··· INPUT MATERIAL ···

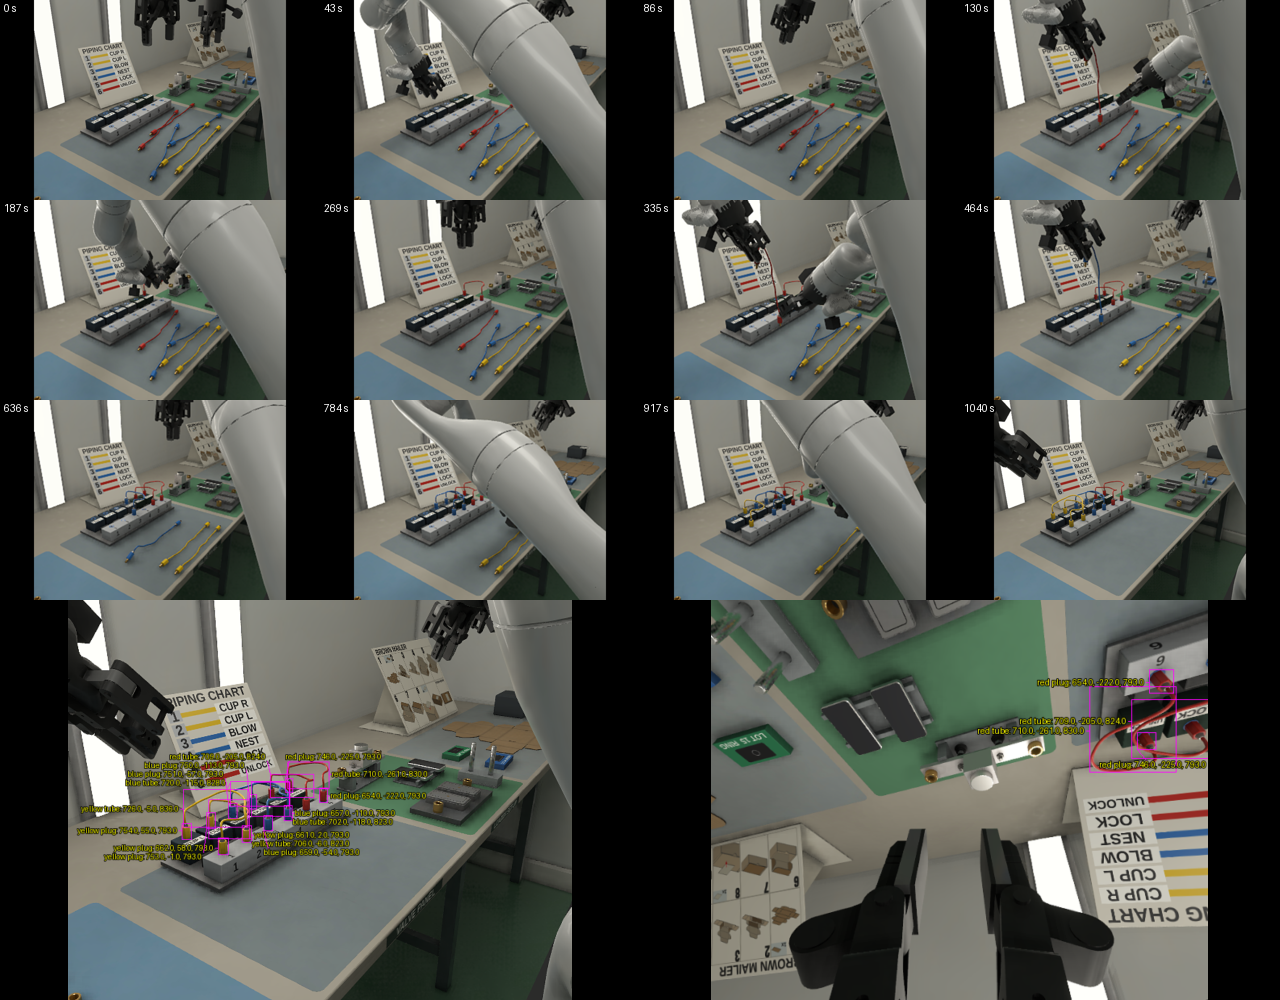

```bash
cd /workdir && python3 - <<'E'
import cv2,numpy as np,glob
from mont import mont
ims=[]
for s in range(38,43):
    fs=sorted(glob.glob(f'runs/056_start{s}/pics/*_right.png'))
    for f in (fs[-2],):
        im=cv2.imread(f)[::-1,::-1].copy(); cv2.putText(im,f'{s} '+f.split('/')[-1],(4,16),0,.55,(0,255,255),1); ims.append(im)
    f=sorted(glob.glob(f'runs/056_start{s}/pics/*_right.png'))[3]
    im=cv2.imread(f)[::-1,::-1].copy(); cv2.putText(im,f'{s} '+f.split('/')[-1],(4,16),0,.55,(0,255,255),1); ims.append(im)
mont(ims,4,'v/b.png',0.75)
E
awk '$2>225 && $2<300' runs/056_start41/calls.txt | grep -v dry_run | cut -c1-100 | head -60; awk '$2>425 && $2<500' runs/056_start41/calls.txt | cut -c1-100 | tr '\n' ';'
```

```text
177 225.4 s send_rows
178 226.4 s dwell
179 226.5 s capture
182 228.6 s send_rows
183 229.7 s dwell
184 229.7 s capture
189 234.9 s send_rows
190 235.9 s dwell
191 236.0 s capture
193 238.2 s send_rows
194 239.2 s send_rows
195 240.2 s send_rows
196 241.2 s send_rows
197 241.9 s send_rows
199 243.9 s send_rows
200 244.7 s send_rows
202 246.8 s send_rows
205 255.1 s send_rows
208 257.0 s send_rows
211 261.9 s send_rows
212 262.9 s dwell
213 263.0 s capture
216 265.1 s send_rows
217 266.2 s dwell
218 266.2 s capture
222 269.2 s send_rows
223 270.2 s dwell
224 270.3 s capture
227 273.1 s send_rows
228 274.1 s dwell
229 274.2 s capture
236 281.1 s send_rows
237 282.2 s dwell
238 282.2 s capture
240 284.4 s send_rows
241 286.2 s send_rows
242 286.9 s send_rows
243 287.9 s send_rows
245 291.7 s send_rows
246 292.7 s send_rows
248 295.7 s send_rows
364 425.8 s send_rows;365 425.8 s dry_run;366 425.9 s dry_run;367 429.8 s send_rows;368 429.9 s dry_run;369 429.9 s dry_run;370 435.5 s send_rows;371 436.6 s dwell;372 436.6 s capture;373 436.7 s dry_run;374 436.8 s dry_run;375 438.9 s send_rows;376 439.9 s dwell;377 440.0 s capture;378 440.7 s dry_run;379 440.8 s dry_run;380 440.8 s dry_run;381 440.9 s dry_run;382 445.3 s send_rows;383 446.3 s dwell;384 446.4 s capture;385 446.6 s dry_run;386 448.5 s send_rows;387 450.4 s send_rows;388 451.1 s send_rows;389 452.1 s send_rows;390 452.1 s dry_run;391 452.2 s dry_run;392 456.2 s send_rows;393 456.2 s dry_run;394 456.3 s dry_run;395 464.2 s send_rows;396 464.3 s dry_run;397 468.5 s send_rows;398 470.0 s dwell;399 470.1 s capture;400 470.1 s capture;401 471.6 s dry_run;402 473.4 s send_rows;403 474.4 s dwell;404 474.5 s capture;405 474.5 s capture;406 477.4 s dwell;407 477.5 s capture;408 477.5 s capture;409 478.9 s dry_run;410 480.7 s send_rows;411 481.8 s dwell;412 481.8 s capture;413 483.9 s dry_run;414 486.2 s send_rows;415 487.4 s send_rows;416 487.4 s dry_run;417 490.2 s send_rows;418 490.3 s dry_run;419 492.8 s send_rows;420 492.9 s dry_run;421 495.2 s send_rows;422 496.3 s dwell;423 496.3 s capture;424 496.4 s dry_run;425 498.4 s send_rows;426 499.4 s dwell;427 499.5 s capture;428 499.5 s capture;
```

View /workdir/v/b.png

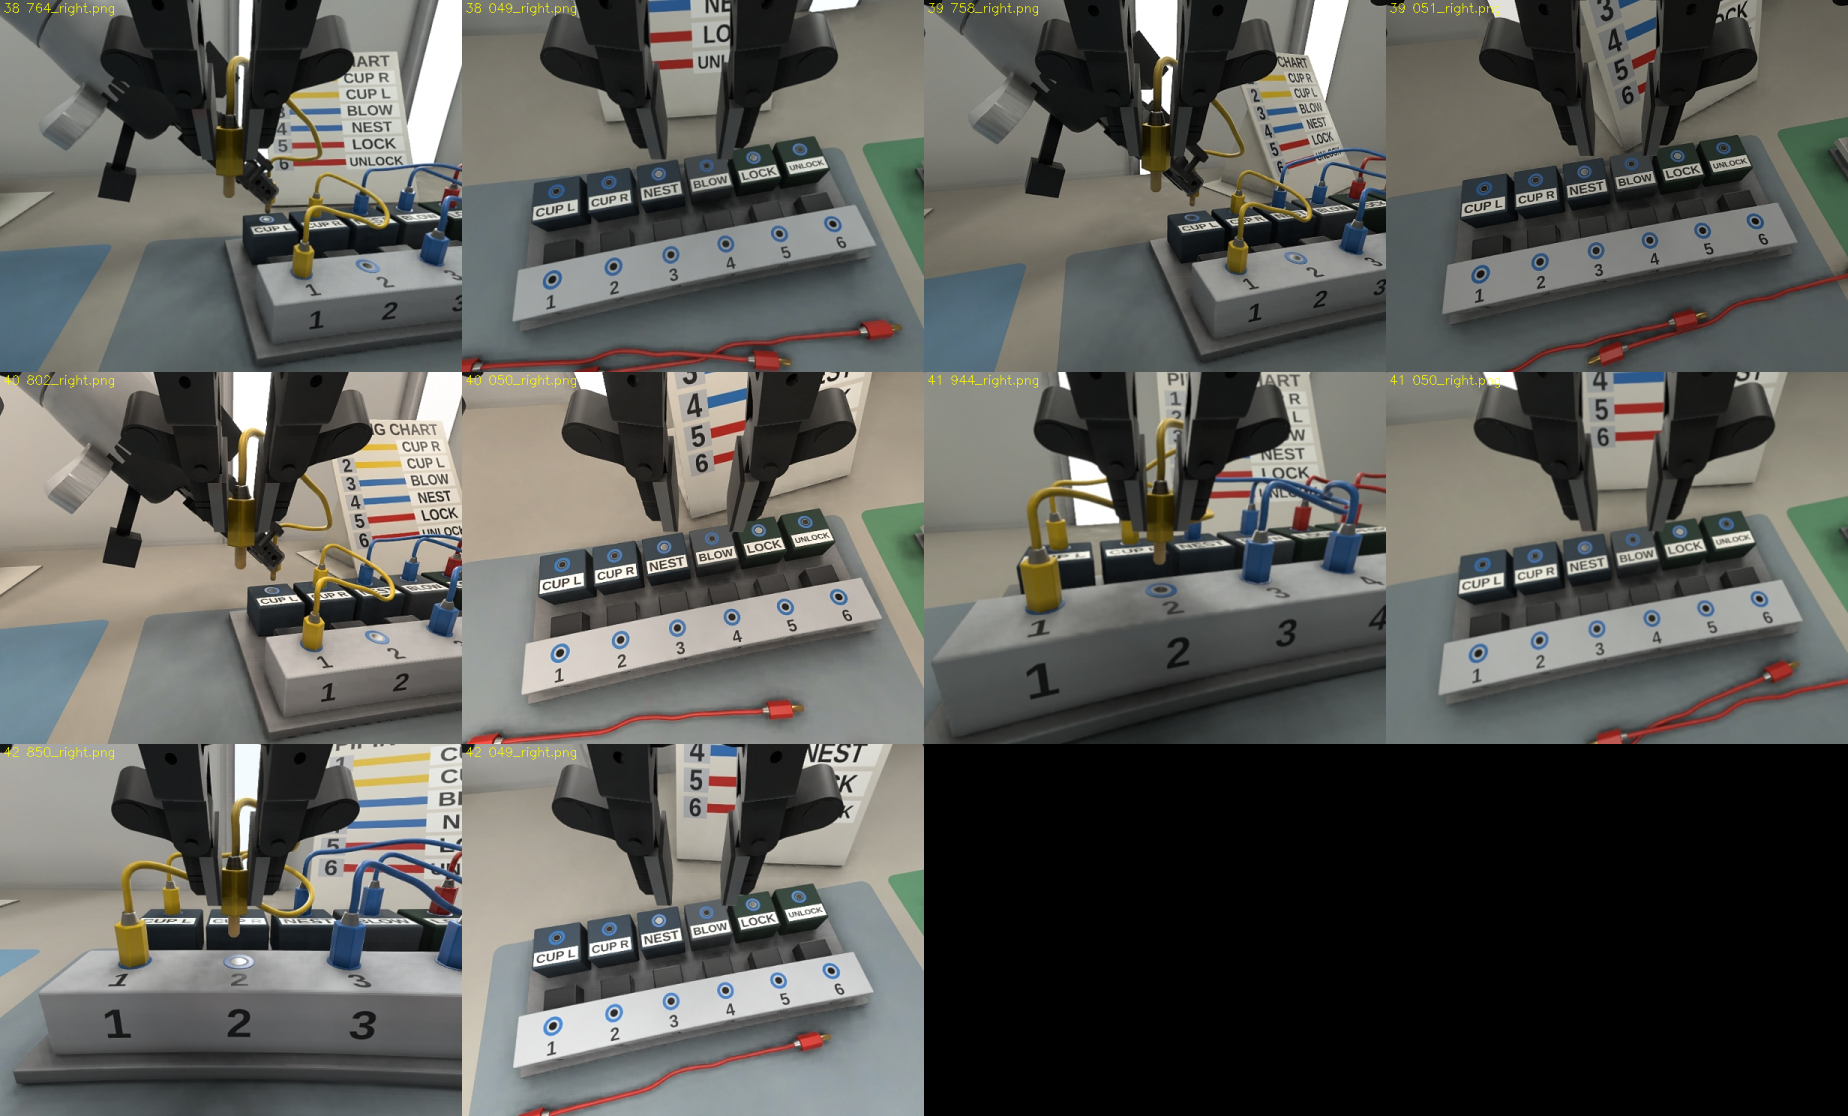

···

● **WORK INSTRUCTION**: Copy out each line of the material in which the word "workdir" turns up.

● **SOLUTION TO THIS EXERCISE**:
cd /workdir && python3 - <<'E'
View /workdir/v/b.png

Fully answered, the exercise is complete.